Le concert Toulouse Guitare du 31 janvier dernier a réuni deux jeunes artistes en pleine ascension. Erika Otani et Virgile Barthe, tous deux nés en 2003, ont permis d’assister à l’éclosion de deux talents aussi remarquables que divers. Deux programmes d’une belle inventivité ont également révélé des répertoires musicaux originaux et peu explorés.
Ce soir-là, la salle du Sénéchal de Toulouse accueillait donc deux guitaristes de la génération montante découverts par la valeureuse équipe de Toulouse Guitare dont Thibaut Garcia dirige les investigations. Ces deux musiciens déjà aguerris se sont donc succédé devant un public curieux et enthousiaste, présentant chacun son programme spécifique.
Née au Texas en 2003 et ayant grandi à Tokyo, Erika Otani a découvert sa passion pour la guitare classique à l’âge de 9 ans. Après avoir obtenu son diplôme d’études secondaires, elle a décroché la 1ère place au concours prestigieux, le Japan Guitar Competition. Elle a récemment célébré la sortie de son premier album CD, « Erica ». D’autre part elle a été nommée boursière de la Fondation Yamaha Music en 2023. Erika Otani poursuit ses études à l’École Supérieure de Musique et Danse de Lille.
La jeune guitariste ouvre sa participation du 31 janvier sur une pièce virtuose du compositeur paraguayen Agustin Barrios Mongoré (1885-1944), intitulée Una Limosnita por el Amor de Dios (Une petite aumône pour l’amour de Dieu). Qualifiée également de « El último trémolo » (Le dernier trémolo) cette pièce met en évidence ce jeu typique des mandolinistes. Erik Otani en souligne la spécificité avec un naturel et une perfection digitale impressionnantes.
Suivent quatre partitions aussi diverses qu’originales. Après la belle éloquence de A Fancy du luthiste de la Renaissance John Dowland (1563-1626), dans un arrangement pour guitare de Tilman Hoppstock, l’interprète révèle une pièce rare du compositeur britannique Lennox Berkeley, sa Sonatina op. 52 n° 1. Légèreté et éclat se succèdent avec en particulier une plage touchante de confidence dans son mouvement lent. A la suite de l’étrange écriture de Drei Tentos, composé par l’Allemand Hans Werner Henze (1926-2012), Erika Otani distille pour terminer sa participation, le Nocturne op. 19 intitulé Rêverie, une douce complainte de l’Italien Giulio Regondi (1822-1872), joué avec son toucher de dentelle.

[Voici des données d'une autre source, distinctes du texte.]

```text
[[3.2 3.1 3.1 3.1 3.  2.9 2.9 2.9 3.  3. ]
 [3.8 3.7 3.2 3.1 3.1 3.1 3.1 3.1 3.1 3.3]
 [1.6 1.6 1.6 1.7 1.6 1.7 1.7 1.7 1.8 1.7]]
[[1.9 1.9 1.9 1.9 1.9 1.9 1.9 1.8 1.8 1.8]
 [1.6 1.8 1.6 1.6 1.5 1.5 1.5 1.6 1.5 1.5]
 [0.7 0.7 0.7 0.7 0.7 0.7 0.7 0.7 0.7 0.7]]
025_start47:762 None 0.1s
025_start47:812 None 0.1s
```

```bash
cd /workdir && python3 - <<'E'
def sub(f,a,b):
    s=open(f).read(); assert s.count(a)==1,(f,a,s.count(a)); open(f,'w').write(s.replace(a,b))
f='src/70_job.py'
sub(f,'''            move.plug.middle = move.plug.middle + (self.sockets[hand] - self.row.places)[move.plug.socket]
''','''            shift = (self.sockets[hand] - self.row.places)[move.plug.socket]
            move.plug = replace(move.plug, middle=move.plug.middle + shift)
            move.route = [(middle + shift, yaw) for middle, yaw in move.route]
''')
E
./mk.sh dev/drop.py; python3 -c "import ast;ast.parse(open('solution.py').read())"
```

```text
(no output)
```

Virgile Barthe, qui prend la suite du concert, est né en juin 2003. Il a d’abord intégré le Conservatoire de Toulouse, où il a obtenu son Diplôme d’études musicales avec Benoît Albert. À 17 ans, il est entré au Conservatoire National Supérieur de Musique et de Danse de Paris où il poursuit actuellement son cursus d’interprète. Il se forme en parallèle dans des master-classes et des stages auprès de grands noms de la guitare classique comme Judicaël Perroy, Marcin Dylla, Thibaut Garcia, Antoine Morinière et bien d’autres.
Virgile Barthe joue ce soir-là un programme musical tout aussi imaginatif. Il joue d’abord Saturnal, le premier mouvement de la suite Cadran lunaire du compositeur français Maurice Ohana (1913-1992) conçue initialement pour guitare à dix cordes. Son écriture moderne inclut quelques éléments de percussion parfaitement intégrés dans cette version à six cordes. Un retour vers Dietrich Buxtehude (1637-1707) illustre la rhétorique baroque de sa Suite en mi mineur pour clavecin, habilement transcrite pour la guitare, dont on admire surtout l’émotion qui se dégage de la Sarabande. La sensibilité du jeu de Virgile Barthe se manifeste ensuite avec la plus vive intensité dans trois des 555 sonates pour clavecin écrites par Domenico Scarlatti (1685-1757). Transcrites pour guitare, les Sonates K. 545, K. 213 et K. 492, ainsi jouées, donnent l’impression d’avoir été conçues directement pour l’instrument à six cordes !
Le guitariste conclut sa prestation avec l’étonnante Sonate n° 3 du compositeur américain d’origine serbe Dušan Bogdanović (né en 1955). Les trois mouvements enchaînés de cette partition explosent de couleurs. Ils entraînent l’interprète et les auditeurs dans un monde sonore nouveau.
Les deux « animateurs » de la soirée, revenus saluer, sont abondamment acclamés par un public conquis, au sein duquel on observe quelques élèves guitaristes manifester leur admiration…
A noter que le prochain concert de Toulouse Guitare aura lieu le dimanche 30 mars à 17 h à l’auditorium Saint-Pierre des Cuisines. Il sera donné par le Croate Zoran Dukić et l’Italien Aniello Desiderio.